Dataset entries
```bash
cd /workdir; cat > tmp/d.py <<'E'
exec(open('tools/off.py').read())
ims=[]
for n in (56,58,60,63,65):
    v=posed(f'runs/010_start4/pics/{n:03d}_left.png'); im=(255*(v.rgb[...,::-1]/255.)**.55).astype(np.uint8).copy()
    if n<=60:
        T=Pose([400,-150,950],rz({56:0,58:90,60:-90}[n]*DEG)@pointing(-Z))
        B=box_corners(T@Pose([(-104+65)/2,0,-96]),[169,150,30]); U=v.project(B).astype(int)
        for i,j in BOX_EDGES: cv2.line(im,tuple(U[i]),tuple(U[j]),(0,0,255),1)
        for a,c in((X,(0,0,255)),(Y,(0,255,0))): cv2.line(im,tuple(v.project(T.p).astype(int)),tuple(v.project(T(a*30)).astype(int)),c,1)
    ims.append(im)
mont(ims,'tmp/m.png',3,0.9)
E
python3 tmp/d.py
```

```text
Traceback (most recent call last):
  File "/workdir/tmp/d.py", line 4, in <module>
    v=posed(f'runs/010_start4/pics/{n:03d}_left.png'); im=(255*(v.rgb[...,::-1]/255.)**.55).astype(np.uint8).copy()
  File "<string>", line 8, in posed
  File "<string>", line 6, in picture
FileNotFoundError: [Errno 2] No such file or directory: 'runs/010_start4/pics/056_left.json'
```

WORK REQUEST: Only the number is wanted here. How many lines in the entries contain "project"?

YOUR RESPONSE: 2